活性ベースのプロテオミクスまたは活性ベースのタンパク質プロファイリング(ABPP)。 この実施例では、腫瘍組織試料を、反応性フルオロホスホネート基を含有する活性ベースのプローブ(ABP)で標識する。 標的酵素(この場合はセリンヒドロラーゼ)の標識後、標識タンパク質はSDS/PAGEによって分離され、相対活性レベルはプローブ標識の強度によって決定される。 潜在的に興味深い標的は、腫瘍試料中の活性レベルの増加または減少を有するものとして同定される。 標識された標的は、プローブタグを介した親和性精製によって単離され、質量分析によって同定される。
(1)この問題では、著者らは、ヒト膵臓癌組織をプロファイルするために広域スペクトルセリンヒドロラーゼプローブを使用しました。 これらの努力は、分析された腫瘍組織の40%で加水分解酵素活性を上昇させた網膜芽細胞腫結合タンパク質9(RBBP9)と呼ばれるタンパク質の同定につなが 興味深いことに、このタンパク質は、網膜芽細胞腫(Rb)結合タンパク質として以前に同定されており、既知の酵素活性を有していなかった(9)。 この蛋白質の機能の前の調査は過剰発現が細胞の成長の抑制のTgf Βの効果への抵抗を与えることを提案しました。 しかし、Tgf Βシグナル伝達に対するこれらの効果は、真核生物の翻訳開始因子1(EIF-1)転写因子の放出につながる、RbにRBBP9の結合の直接の結果であると考 現在の研究では、Shields et al. RBBP9は、セリンヒドロラーゼ活性を有し、より重要なことに、この酵素活性は、癌細胞におけるこのタンパク質の変換効果に必要であることを示しています。 活性部位のセリン(他のセリンヒドロラーゼとの相同性によって同定される)またはタンパク質のRNAi媒介ノックダウンの変異による加水分解酵素活性の損失は、Smad2/3のリン酸化の増加、E-カドヘリンなどの接着分子の発現の減少、および腫瘍増殖のその後の減少をもたらす。 さらに、RBPP9の活性レベルが他の多くのヒト癌で上昇していることが明らかになり、このヒドロラーゼ活性の阻害は広範な腫瘍抑制効果を有し、抗癌剤の開発のための潜在的に貴重な標的となる可能性があることを示唆している。複数のレベルでは、Shieldsらによる研究。

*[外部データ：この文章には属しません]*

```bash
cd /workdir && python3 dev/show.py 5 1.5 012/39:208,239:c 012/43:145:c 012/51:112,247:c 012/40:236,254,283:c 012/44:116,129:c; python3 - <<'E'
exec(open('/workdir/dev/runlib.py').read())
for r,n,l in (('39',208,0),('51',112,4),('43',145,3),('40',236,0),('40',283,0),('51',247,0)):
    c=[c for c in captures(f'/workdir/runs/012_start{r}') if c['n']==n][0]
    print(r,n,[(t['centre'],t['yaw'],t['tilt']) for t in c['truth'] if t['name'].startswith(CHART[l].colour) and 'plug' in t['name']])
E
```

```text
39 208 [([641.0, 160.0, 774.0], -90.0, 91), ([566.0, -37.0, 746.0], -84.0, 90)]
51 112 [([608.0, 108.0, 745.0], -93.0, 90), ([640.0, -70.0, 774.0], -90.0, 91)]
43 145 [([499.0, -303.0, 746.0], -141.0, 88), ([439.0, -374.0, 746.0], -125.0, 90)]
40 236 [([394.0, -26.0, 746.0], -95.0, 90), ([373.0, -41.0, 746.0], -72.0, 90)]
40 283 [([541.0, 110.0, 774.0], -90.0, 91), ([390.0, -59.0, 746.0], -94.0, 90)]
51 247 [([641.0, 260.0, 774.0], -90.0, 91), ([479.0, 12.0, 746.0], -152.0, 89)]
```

ABPPアプローチのパワーを実証します。 まず、このアプローチは、細胞増殖シグナル伝達の調節に機能することが示されたタンパク質中の酵素活性の同定を可能にした。 ABPPアプローチを使用することにより、天然基質を同定し、in vitroアッセイを確立する必要なしに、この酵素活性の調節のダイナミクスを監視することが 第二に、RBBP9の発現レベルは、酵素活性が腫瘍細胞増殖にこのタンパク質の機能的寄与を駆動することを示唆し、正常および癌組織の両方で同等であ したがって、現在のゲノムまたはプロテオーム法のいずれも、この標的を疾患の重要な調節因子として同定することができないであろう。もちろん、RBBP9の正確なメカニズム的役割についての多くの質問が残っています。
もちろん、RBBP9の正確な機構的役割についての多くの質問が残 最も重要なのは、この酵素の天然基質は何ですか? 酵素は実際にその基質を加水分解するのですか? 基質加水分解の結果は何ですか? 基板処理はどのようにSmad2/3シグナル伝達の規制につながるのですか? RBBP9は、ヒト癌のより高度なマウスモデルを使用して潜在的に実行可能な薬物標的として検証することができるように、低分子によって容易に阻害 これらの質問に対する答えは、活動ベースのプローブの利用可能性のおかげで、最も確実に来るでしょう。